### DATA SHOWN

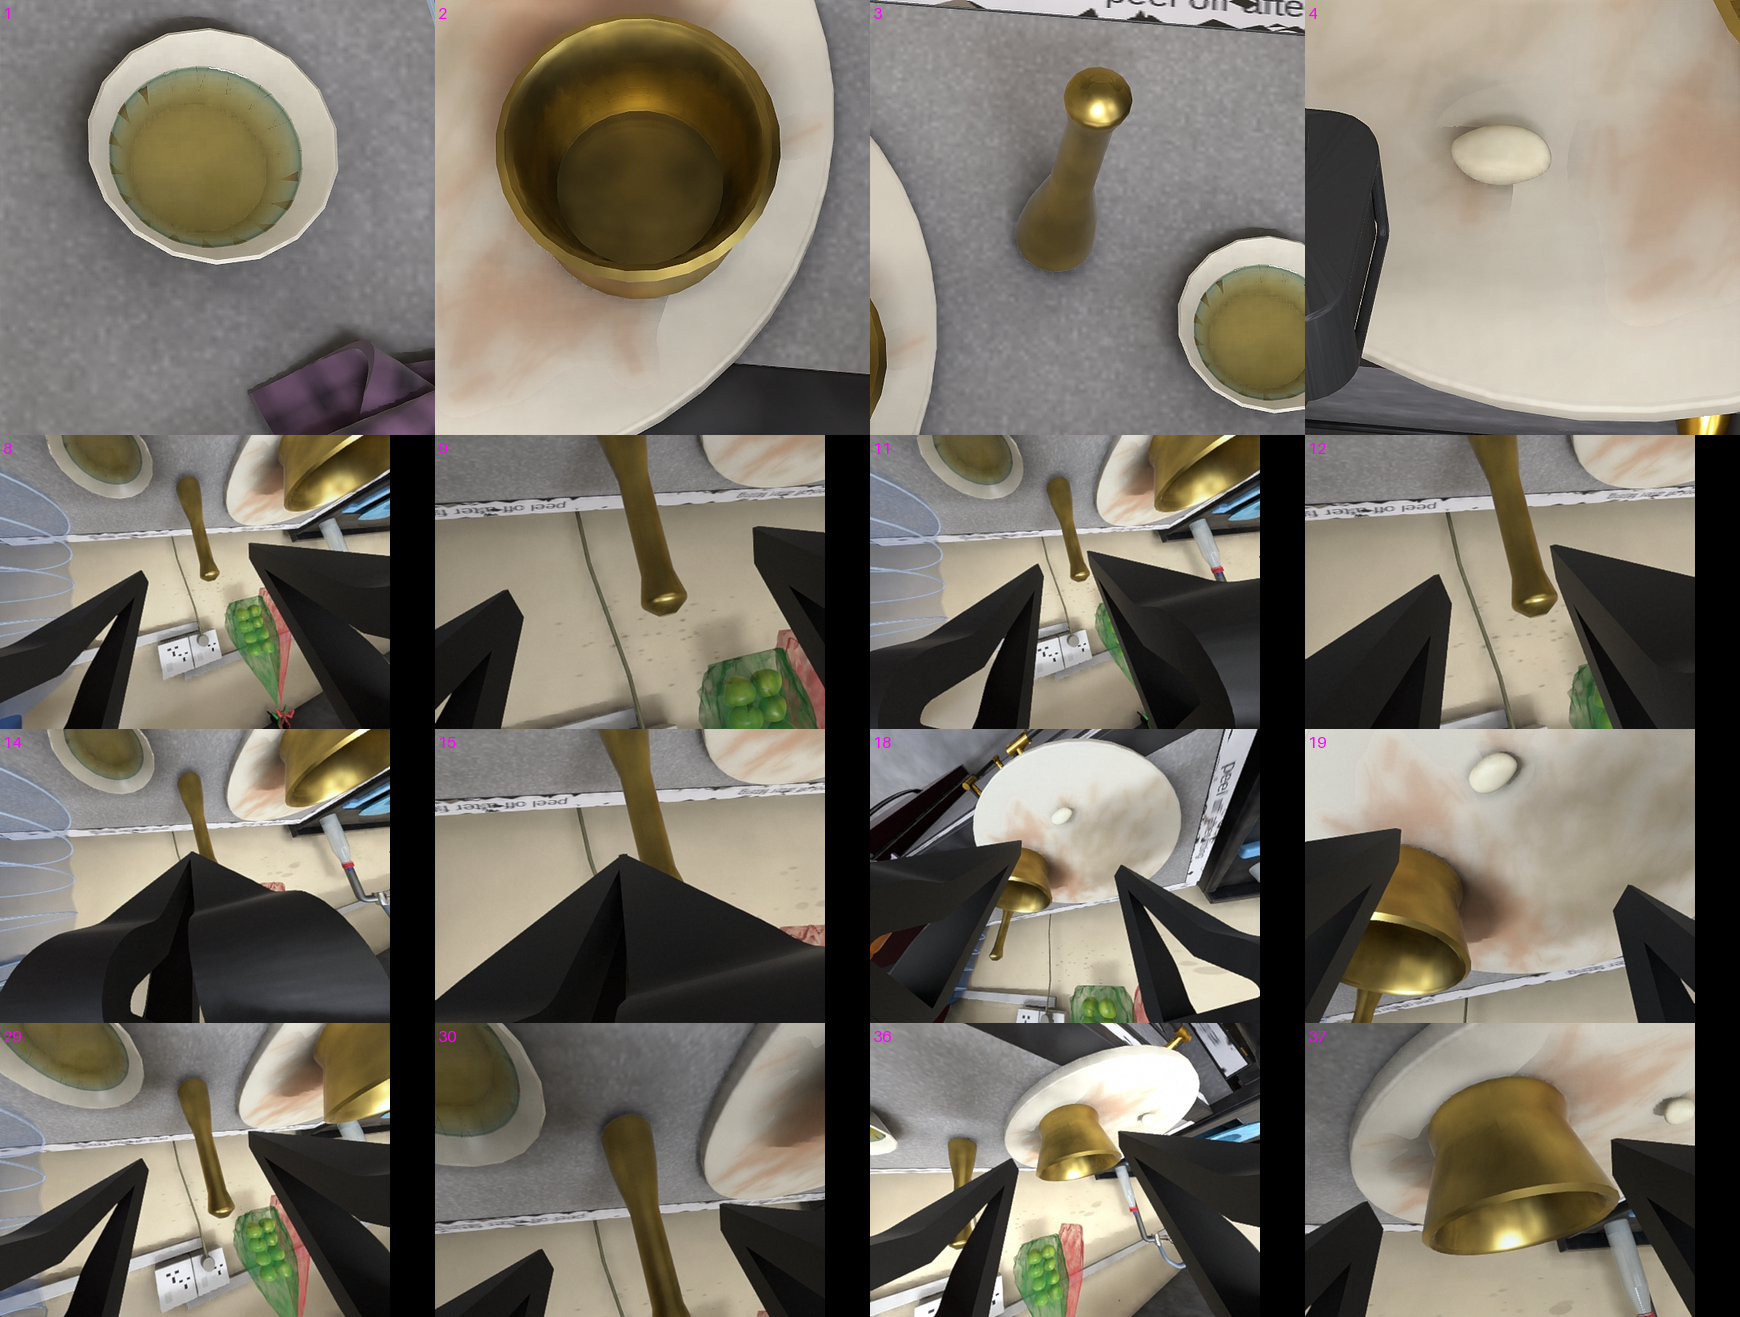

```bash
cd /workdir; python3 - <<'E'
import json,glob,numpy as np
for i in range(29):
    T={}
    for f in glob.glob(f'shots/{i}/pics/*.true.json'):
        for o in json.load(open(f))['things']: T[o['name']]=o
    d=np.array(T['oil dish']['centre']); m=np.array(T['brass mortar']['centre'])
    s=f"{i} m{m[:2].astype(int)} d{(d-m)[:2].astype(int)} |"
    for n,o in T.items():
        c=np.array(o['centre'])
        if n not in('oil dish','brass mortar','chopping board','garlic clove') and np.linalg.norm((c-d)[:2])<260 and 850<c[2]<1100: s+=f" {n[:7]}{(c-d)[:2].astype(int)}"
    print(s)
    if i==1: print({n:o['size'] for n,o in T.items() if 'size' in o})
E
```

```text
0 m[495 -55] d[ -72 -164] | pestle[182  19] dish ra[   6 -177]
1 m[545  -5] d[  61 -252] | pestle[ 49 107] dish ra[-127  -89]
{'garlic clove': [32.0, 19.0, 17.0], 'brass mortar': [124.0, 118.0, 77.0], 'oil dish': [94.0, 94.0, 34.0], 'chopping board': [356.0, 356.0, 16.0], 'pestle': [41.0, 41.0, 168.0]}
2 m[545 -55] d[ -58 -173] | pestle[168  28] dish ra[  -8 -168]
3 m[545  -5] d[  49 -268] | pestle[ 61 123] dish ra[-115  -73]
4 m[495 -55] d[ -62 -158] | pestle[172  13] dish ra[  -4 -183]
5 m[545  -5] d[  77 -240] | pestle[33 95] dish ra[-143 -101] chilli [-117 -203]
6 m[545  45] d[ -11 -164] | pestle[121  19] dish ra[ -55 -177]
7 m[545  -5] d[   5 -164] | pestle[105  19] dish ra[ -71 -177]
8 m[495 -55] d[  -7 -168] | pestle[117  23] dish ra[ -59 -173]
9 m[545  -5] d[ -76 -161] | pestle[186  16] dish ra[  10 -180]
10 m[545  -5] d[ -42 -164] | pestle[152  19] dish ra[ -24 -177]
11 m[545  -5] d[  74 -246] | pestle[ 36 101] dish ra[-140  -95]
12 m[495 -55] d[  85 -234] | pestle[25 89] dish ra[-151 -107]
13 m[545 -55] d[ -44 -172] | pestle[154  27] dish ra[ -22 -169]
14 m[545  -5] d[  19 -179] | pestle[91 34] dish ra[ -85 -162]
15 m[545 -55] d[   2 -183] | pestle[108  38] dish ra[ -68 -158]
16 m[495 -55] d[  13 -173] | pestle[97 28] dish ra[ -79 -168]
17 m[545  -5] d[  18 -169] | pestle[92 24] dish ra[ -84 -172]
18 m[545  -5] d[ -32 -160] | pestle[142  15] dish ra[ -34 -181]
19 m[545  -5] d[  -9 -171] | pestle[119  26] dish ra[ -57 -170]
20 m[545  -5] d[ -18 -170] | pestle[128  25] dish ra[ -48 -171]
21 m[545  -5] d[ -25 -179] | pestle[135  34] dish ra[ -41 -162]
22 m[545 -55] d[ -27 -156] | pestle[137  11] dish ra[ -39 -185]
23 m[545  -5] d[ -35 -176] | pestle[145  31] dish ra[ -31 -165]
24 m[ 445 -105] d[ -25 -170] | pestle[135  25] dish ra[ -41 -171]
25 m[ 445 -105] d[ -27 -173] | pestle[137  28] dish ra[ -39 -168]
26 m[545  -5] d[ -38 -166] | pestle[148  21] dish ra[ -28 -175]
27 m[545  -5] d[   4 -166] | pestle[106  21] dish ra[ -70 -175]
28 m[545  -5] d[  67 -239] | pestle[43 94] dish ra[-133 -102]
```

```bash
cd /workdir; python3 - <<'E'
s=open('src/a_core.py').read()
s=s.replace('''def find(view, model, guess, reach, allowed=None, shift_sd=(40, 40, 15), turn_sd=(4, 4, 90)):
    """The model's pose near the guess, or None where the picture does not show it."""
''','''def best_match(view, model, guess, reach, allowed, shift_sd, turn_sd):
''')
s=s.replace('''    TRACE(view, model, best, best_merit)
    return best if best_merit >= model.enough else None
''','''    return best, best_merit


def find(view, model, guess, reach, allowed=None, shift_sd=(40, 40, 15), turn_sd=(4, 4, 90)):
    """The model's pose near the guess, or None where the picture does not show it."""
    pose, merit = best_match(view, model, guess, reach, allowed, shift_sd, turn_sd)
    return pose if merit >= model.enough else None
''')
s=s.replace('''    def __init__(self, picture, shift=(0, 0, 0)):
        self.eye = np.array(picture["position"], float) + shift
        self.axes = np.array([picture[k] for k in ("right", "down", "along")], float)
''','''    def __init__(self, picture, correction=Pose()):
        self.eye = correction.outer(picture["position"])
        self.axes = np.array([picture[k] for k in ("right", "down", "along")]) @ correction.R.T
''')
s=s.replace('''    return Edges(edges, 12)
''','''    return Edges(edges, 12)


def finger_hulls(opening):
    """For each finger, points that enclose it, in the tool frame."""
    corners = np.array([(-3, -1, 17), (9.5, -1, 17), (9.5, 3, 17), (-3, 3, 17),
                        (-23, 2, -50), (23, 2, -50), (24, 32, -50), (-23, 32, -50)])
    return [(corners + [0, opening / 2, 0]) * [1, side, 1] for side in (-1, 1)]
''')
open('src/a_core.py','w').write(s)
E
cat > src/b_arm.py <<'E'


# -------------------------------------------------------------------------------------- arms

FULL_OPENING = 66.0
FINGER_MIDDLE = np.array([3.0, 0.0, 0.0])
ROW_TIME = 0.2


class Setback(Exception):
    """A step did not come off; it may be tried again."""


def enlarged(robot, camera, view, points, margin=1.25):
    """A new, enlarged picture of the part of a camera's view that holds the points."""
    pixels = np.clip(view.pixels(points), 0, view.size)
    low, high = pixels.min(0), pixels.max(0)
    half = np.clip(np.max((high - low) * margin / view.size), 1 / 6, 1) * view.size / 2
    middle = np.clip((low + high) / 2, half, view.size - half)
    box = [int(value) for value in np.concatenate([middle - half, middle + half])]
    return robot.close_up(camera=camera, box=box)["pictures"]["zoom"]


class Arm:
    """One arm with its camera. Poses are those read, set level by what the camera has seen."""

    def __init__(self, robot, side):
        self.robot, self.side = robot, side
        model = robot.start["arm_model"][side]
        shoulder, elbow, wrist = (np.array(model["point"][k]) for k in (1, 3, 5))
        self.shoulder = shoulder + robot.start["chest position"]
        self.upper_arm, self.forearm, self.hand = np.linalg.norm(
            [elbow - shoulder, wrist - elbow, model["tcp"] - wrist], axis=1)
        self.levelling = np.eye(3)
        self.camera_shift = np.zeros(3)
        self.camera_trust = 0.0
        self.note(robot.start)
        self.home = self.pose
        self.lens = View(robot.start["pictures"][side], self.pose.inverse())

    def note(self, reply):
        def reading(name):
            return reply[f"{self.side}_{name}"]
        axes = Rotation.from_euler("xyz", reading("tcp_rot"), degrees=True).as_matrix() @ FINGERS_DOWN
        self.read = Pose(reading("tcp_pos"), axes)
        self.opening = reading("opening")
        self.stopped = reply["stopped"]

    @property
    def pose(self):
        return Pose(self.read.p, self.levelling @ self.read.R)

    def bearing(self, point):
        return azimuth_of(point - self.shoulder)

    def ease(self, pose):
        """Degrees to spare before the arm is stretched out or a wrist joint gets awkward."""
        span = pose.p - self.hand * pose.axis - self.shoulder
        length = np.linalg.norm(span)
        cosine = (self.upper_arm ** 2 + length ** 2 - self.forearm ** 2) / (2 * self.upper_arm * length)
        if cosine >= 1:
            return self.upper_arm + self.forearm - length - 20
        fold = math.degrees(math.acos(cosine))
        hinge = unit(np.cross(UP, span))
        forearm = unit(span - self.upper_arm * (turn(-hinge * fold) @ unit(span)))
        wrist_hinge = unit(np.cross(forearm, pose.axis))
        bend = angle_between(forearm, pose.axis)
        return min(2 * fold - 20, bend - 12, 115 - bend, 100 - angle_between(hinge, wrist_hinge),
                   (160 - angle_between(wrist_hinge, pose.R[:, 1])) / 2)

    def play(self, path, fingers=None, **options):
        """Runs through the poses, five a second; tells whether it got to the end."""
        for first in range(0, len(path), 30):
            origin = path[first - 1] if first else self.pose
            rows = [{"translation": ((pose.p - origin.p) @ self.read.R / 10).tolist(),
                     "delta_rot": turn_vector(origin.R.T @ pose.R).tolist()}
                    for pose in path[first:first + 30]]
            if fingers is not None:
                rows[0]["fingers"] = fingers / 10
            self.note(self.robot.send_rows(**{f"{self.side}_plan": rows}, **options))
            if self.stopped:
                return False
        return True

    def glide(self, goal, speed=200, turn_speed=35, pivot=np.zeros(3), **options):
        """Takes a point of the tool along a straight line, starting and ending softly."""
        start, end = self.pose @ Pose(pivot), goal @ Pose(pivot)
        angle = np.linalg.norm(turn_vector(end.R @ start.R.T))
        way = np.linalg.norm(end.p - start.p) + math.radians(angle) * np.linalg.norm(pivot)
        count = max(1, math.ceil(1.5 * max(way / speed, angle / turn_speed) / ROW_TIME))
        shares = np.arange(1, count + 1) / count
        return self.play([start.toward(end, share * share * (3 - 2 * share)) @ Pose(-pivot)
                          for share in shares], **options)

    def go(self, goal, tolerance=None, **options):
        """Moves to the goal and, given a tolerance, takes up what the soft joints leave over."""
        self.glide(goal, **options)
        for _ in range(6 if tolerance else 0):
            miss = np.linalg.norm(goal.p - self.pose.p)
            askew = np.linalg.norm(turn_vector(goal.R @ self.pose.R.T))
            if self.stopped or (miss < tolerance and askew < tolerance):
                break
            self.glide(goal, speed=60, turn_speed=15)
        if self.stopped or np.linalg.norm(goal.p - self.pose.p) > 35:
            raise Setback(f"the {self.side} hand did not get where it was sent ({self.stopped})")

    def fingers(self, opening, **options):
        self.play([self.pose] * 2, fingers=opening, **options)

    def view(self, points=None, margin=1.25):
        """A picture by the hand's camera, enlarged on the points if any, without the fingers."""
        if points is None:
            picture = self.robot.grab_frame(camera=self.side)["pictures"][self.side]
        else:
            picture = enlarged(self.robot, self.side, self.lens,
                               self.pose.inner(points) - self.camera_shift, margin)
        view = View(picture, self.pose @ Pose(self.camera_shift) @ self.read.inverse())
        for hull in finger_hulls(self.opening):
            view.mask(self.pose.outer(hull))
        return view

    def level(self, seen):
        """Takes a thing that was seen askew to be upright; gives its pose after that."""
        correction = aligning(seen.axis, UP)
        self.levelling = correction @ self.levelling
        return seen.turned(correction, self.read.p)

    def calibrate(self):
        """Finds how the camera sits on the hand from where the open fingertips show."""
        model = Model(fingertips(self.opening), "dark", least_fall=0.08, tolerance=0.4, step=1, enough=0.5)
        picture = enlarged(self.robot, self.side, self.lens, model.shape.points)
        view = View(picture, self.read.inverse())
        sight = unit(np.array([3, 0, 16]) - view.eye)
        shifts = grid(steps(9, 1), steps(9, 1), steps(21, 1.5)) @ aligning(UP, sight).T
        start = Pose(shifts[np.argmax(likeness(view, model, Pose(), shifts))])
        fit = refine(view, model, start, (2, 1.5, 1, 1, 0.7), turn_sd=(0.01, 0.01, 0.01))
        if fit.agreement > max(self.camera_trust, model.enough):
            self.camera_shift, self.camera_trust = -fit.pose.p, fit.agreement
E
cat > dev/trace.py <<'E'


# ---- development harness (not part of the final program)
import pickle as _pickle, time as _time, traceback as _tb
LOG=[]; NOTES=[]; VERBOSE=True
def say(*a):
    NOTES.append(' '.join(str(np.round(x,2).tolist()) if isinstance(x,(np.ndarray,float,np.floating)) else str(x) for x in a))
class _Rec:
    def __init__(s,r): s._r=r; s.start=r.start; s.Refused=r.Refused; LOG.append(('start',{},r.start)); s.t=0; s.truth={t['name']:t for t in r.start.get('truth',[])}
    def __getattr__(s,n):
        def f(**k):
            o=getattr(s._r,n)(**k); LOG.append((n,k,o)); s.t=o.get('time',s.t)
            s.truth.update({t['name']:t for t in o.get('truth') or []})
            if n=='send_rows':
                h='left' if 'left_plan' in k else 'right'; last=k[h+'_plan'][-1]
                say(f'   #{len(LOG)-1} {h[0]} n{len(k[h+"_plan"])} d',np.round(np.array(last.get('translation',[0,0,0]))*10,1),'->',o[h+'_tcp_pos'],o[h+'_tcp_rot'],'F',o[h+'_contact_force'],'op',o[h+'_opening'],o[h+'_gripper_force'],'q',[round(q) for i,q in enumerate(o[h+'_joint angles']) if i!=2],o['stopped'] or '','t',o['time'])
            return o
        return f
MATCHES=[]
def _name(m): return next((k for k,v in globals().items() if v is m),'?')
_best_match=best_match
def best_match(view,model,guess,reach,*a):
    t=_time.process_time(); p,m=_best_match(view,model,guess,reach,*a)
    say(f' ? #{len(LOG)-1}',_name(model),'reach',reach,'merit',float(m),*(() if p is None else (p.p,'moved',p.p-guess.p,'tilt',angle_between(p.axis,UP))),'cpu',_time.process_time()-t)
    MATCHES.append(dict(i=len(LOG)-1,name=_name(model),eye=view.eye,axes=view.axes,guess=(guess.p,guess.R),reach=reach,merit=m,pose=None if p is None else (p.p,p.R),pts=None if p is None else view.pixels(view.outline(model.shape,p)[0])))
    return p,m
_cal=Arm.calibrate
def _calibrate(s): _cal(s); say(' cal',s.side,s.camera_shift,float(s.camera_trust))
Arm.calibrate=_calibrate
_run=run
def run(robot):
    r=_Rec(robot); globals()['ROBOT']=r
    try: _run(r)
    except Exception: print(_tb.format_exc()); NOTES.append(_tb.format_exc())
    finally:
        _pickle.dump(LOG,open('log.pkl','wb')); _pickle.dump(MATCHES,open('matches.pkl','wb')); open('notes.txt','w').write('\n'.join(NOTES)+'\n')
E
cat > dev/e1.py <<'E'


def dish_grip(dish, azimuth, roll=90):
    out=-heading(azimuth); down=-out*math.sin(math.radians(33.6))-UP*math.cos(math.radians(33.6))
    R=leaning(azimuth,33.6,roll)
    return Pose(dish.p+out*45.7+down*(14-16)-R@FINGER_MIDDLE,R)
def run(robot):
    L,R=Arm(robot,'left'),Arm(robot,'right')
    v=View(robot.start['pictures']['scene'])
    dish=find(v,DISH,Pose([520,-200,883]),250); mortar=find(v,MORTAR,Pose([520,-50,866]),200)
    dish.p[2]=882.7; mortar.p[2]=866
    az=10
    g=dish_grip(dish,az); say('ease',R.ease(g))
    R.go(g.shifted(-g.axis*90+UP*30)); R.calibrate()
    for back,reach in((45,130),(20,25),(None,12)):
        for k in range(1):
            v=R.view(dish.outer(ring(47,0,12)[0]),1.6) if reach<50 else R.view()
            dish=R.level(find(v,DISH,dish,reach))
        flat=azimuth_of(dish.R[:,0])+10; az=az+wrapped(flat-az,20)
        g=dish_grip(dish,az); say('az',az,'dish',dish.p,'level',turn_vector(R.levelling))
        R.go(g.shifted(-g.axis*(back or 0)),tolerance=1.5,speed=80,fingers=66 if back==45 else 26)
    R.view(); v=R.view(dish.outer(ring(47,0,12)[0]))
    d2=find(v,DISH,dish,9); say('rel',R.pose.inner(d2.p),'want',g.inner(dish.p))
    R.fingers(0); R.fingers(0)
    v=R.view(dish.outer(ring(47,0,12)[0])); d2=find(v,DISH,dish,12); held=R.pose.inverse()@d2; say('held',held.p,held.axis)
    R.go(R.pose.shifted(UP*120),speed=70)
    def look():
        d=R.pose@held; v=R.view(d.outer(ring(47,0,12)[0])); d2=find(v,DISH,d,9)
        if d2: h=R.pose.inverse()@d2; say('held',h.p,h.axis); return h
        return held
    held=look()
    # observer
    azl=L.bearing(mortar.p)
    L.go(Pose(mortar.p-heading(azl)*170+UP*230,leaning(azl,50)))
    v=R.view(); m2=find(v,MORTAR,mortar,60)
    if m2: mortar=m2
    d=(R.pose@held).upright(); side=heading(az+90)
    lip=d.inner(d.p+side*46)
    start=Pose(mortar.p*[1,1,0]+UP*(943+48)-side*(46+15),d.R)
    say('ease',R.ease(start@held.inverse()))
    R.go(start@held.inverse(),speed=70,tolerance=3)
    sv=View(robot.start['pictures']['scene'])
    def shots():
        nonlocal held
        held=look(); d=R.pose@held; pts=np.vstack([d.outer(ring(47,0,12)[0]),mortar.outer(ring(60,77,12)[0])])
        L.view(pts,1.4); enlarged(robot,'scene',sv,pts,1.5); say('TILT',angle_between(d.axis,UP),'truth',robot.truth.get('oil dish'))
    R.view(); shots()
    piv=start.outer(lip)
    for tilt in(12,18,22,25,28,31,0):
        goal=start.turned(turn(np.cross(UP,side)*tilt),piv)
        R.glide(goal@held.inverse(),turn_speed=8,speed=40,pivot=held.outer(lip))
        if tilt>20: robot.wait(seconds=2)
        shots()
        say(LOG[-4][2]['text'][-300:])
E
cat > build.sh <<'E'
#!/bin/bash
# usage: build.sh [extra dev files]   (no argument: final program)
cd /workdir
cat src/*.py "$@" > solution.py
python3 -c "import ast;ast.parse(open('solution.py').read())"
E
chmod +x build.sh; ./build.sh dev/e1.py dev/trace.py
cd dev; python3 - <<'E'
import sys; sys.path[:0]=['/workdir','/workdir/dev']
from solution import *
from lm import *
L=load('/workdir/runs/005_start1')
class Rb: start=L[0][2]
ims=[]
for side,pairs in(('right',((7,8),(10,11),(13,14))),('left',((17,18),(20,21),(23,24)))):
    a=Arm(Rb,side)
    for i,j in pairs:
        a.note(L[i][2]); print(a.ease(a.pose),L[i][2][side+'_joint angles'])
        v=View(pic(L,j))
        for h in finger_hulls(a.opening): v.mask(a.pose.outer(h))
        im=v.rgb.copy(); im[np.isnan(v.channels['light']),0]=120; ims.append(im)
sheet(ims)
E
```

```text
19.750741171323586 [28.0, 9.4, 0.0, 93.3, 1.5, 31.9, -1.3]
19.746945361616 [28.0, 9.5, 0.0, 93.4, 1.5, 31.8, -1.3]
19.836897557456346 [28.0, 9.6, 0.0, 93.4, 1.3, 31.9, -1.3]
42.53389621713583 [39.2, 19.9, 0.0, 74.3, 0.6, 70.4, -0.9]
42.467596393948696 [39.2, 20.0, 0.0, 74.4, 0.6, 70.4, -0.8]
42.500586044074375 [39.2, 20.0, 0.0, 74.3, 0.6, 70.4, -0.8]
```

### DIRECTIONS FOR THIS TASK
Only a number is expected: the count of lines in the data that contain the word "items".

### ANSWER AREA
3